He held her stare, evenly. “No, Amanda. I’m not lying to you.”
“Okay, then,” she said. “What now?”
“Now I tie these bags off and carry them to my van,” he said, and then stopped. “Where’s his car?”
“Whose car?”
“Him,” Mister Sun, said, pointing to a bag of bits. “He doesn’t live nearby, does he? If he does, tell me. If he doesn’t, then he drove here, right? Do you know what he drives?”
Amanda nodded.
“Then could you open the front door for me, so I can carry these bags out to my van? It’ll take a couple of trips. And while I’m doing that, can you look for his car?”
“I’m sorry,” she said, for no reason he could see.
“No, Amanda. I should have thought of it. Events have overtaken me a little, today.” He tied off the bags of limbs and lifted them, one in each hand. “Let’s go.”

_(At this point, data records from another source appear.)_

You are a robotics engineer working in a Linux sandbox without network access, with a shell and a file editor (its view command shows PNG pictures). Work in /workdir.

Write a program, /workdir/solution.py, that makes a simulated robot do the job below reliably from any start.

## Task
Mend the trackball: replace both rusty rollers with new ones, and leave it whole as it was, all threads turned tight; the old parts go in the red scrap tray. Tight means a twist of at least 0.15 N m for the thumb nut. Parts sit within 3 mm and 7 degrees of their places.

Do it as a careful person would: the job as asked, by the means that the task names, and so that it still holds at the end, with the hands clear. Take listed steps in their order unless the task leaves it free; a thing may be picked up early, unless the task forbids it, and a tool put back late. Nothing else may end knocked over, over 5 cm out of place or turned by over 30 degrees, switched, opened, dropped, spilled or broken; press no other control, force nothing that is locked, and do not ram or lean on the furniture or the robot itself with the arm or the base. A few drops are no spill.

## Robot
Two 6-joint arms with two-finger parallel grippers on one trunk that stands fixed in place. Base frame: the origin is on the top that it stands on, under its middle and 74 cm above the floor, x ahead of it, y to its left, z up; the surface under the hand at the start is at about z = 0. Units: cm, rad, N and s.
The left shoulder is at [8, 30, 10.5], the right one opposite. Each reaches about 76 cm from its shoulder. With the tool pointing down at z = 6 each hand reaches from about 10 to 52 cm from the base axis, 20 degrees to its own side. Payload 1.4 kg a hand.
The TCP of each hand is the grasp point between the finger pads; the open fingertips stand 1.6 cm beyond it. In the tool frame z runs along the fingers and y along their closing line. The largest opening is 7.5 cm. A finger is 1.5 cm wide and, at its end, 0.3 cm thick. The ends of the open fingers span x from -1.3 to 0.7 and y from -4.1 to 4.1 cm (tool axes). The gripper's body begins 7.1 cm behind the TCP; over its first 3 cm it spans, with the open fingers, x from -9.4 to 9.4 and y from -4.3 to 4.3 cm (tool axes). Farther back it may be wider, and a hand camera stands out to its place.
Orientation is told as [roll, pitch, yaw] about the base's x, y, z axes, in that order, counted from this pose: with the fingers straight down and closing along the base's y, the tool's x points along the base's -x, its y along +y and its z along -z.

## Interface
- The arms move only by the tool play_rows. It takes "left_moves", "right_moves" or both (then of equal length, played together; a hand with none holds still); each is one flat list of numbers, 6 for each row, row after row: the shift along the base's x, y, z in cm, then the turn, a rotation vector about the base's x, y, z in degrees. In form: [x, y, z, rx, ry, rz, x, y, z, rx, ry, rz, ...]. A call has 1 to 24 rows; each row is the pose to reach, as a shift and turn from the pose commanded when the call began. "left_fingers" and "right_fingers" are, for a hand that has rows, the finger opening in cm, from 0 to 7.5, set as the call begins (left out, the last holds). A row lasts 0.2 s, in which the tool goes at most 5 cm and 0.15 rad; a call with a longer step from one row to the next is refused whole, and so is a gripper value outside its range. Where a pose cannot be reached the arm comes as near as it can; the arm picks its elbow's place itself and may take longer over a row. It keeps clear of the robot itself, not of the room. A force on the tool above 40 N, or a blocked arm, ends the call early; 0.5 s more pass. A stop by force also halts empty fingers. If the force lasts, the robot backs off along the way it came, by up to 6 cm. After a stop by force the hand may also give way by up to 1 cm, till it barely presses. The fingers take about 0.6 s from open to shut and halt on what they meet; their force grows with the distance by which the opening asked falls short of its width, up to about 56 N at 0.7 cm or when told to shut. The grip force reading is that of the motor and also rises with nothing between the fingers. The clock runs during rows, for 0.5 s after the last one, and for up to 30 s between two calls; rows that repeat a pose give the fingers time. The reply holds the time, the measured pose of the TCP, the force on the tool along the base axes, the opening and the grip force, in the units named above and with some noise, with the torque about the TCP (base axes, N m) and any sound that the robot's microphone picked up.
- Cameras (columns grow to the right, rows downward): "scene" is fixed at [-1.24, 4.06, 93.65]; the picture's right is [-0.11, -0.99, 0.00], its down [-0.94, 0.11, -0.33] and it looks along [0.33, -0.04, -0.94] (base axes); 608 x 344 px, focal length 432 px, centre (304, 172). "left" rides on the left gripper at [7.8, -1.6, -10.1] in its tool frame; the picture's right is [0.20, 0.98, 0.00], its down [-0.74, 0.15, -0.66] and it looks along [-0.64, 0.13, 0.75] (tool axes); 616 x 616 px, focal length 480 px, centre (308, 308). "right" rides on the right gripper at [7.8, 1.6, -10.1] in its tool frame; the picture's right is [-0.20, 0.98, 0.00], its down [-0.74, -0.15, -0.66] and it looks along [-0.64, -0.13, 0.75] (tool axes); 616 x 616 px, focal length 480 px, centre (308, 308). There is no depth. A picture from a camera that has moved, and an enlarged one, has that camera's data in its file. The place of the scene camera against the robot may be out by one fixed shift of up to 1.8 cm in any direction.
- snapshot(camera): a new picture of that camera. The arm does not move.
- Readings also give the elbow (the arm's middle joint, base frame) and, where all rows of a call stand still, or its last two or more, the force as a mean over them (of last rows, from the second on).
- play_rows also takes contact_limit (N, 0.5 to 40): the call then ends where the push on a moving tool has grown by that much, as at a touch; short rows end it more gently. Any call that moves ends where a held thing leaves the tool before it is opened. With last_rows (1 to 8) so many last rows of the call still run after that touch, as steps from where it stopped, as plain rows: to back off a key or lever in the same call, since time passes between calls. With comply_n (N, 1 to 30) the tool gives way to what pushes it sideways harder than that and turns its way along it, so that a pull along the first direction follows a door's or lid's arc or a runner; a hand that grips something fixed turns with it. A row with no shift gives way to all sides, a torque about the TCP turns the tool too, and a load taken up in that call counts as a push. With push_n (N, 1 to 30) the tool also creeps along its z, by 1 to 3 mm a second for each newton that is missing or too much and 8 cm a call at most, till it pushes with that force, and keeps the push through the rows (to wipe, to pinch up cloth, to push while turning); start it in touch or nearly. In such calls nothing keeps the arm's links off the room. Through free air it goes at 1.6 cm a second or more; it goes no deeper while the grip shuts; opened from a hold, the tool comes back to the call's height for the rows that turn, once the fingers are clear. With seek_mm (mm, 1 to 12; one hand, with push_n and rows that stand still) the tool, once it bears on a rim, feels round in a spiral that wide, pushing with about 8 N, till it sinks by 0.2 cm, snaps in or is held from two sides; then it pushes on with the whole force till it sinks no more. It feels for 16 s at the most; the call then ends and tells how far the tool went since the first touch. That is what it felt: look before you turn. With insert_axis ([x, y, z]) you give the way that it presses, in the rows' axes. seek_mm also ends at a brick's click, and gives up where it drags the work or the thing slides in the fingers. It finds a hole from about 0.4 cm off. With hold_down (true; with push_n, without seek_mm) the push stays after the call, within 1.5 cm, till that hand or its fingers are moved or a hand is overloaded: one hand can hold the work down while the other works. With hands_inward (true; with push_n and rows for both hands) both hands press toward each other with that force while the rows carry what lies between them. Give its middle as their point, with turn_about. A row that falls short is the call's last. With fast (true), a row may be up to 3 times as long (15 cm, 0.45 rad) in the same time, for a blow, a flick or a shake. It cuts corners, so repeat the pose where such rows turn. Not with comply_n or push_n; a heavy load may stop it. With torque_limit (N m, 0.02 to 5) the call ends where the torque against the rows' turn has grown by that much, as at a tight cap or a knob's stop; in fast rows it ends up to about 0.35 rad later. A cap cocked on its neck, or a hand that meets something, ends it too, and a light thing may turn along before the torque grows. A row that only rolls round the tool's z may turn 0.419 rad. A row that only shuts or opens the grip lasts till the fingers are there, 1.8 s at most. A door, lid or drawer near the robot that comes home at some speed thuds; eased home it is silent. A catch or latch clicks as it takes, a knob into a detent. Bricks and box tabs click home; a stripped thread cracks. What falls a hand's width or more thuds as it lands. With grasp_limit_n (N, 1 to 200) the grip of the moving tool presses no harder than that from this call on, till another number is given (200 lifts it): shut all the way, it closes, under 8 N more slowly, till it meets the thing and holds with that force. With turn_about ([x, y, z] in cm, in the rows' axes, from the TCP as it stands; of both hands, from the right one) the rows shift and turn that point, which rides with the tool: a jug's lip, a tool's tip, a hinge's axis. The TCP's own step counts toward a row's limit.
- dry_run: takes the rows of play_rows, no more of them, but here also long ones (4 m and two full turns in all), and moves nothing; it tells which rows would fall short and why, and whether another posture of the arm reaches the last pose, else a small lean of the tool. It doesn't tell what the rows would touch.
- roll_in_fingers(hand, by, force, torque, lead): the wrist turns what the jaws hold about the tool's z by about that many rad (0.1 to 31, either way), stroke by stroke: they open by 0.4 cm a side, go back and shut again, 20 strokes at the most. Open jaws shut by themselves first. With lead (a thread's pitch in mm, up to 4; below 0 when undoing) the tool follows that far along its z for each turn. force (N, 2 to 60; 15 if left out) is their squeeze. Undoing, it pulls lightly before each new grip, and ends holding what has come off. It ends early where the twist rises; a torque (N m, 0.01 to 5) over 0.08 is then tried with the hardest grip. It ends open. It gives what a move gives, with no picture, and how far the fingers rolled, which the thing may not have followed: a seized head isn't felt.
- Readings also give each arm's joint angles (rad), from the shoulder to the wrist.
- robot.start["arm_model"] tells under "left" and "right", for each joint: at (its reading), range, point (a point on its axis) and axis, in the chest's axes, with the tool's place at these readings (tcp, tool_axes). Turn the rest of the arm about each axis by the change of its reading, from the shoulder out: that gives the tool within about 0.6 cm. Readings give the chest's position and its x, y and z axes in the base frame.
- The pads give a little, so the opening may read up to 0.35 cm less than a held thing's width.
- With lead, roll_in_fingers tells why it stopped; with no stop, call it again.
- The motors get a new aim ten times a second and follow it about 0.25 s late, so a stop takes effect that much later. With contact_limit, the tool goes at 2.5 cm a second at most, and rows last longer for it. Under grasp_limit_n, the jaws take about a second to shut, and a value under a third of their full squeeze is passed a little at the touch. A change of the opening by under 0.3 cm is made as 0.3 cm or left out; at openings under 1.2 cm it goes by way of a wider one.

It was indeed mid-afternoon outside, and a lovely day. Mister Sun walked back from the van to where Amanda stood on the front step, scanning the street.
“It’s not here,” she said quietly.
“Okay,” Mister Sun said, slipping past her. Inside, he added, “This means that either he took a cab here, or he parked a few streets away and walked, not wishing to be seen parking outside your house. Have you known him to take cabs often?”
“He’d use Uber to get to LAX sometimes. That’s it. He likes his car. It’s horrible.”
“Then we’ll assume the car’s in another street,” he said, lifting the last bag. “I’ll put this in the van, and then collect my toolbox and work bag, and I’m done.”
“What will you do now?”
“That doesn’t matter, does it?” Mister Sun said. “This will all be over, I’ll be out of your way, and you can get on with your life. Has it occurred to you that you now control your company completely, and can steer it in any direction you like?”
“I won’t get to see the end of the process,” Amanda said. Mister Sun believed she might be sulking, in her way. He then stopped to consider that someone with her specific cast of mind might be seriously disturbed by being led through only four-fifths of a process.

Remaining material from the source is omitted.